Nicht nur dem britischen Medium lieferte der Regisseur dabei mehr Stoff als erhofft. Seine gezielte Provokation kursierte wenig später weltweit. „Ich habe lange geglaubt, jüdische Wurzeln zu haben, was ich gut gefunden hätte. Dann fand ich heraus, dass ich von deutschen Nazis abstamme, aber das ist auch okay.“ Von Hollywoodstar Kirsten Dunst ängstlich angestoßen, steigerte er sich nur noch weiter: „Wir Nazis mögen eben das Monumentale.“ Dann lobte er die Architektur des NS-Rüstungsministers Albert Speer („Auch nicht gerade eines von Gottes liebsten Kindern.“) und schlug einen alternativen Titel seines Wettbewerbsbeitrags vor: „Die Endlösung“.

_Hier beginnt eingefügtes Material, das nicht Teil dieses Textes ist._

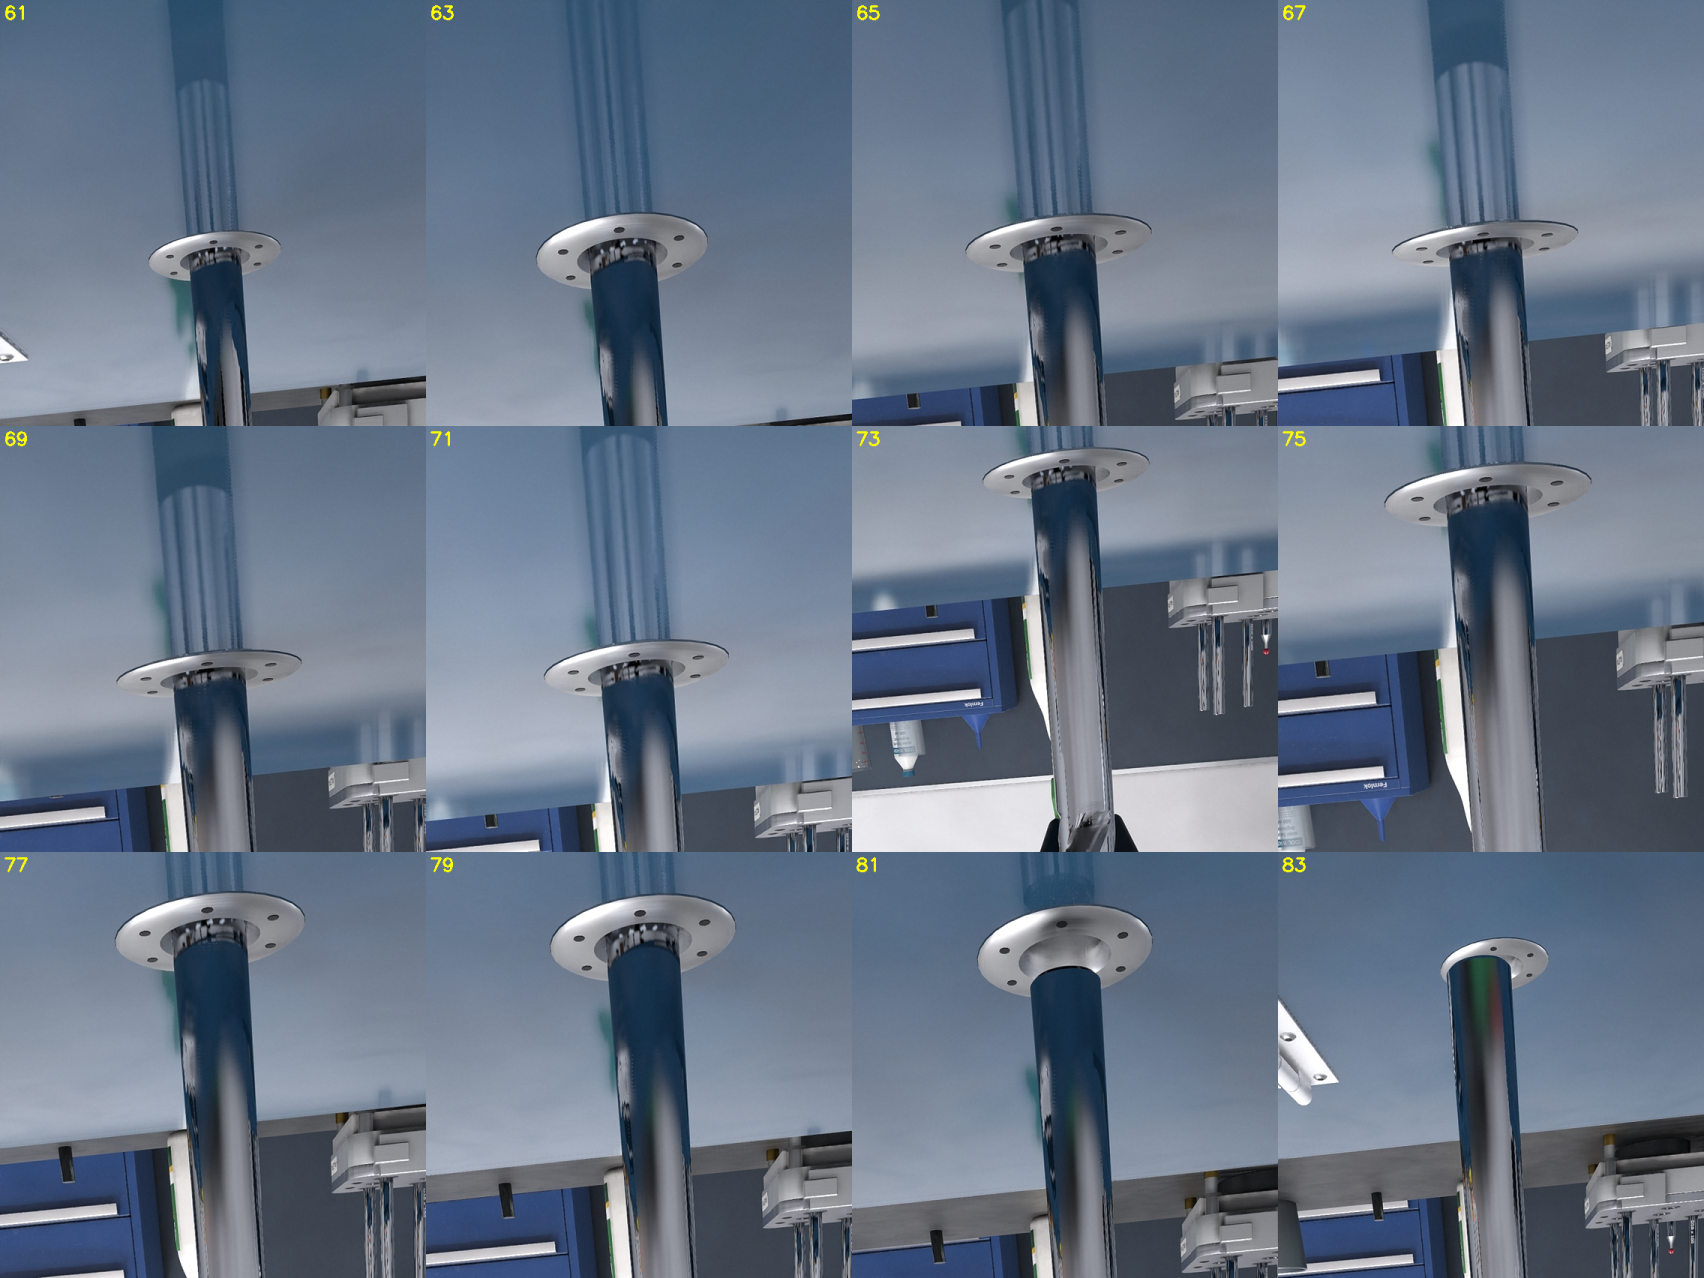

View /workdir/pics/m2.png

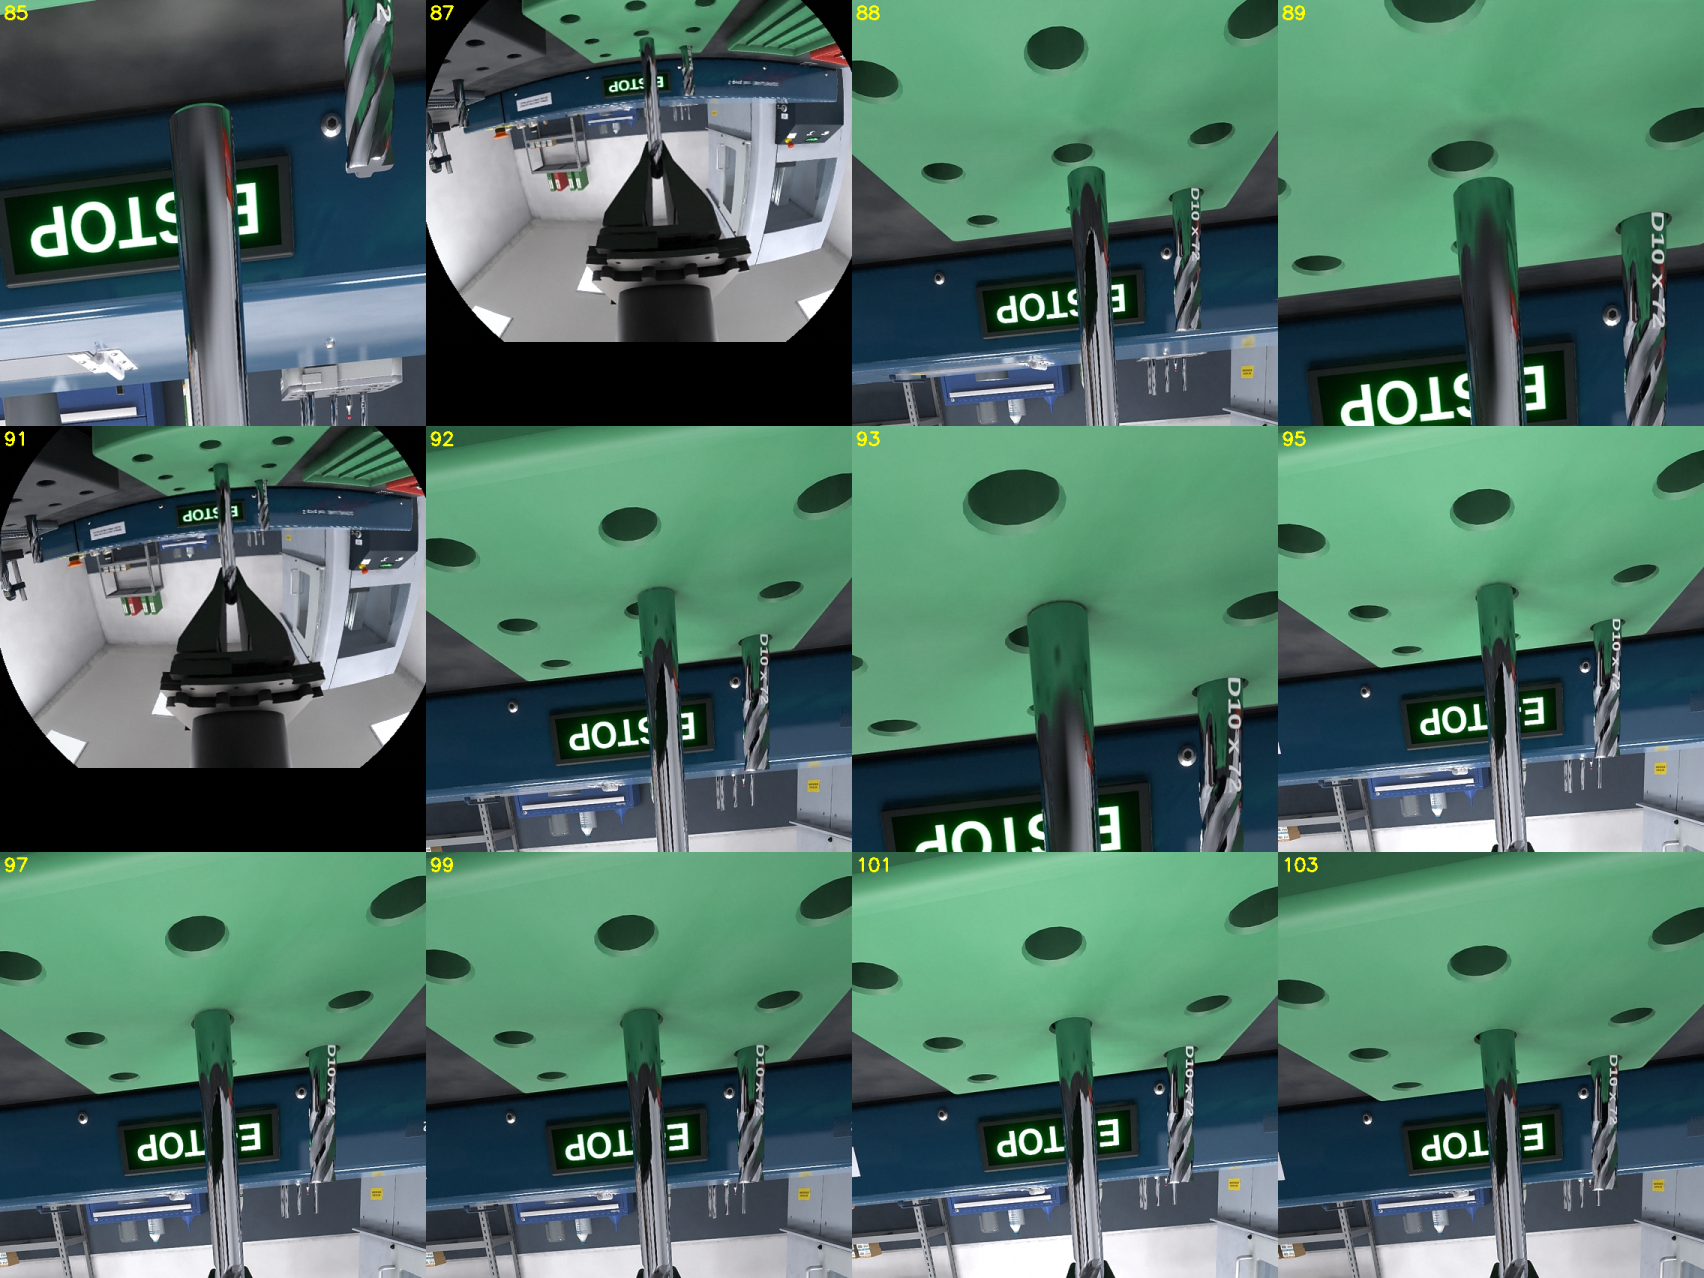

Verstehen lässt sich diese auch für den notorischen Provokateur Lars von Trier beispiellose Geschmacksverirrung nicht, doch wer die Pressekonferenz erlebt hat, kann am ironischen Kontext nicht zweifeln. Nach der umjubelten Vorführung seines Films, tat er alles, um diesen Eindruck zu zerstören. Auch die dümmsten Fragen, wie die, ob ihm sein Film eigentlich gefalle, beantwortete er ausgiebig: „Vielleicht ist es Scheiß. Es kann gut sein, dass er es nicht wert ist, angeschaut zu werden.“ Dann behauptete er, sein nächster Film sei ein vierstündiger Porno mit Kirsten Dunst. „Sie bat darum, auf lange Dialogszenen zu verzichten und will nur viel unangenehmen Sex.“

Wer Lars von Trier an diesem Vormittag erlebte, wurde Zeuge einer beispiellosen Selbst-Demontage. Die Goldene Palme hatte er wenige Minuten zuvor fast in den Händen gehalten. Nun ist es fraglich, ob er sie für den vielleicht besten Film des Festivals bekommen wird.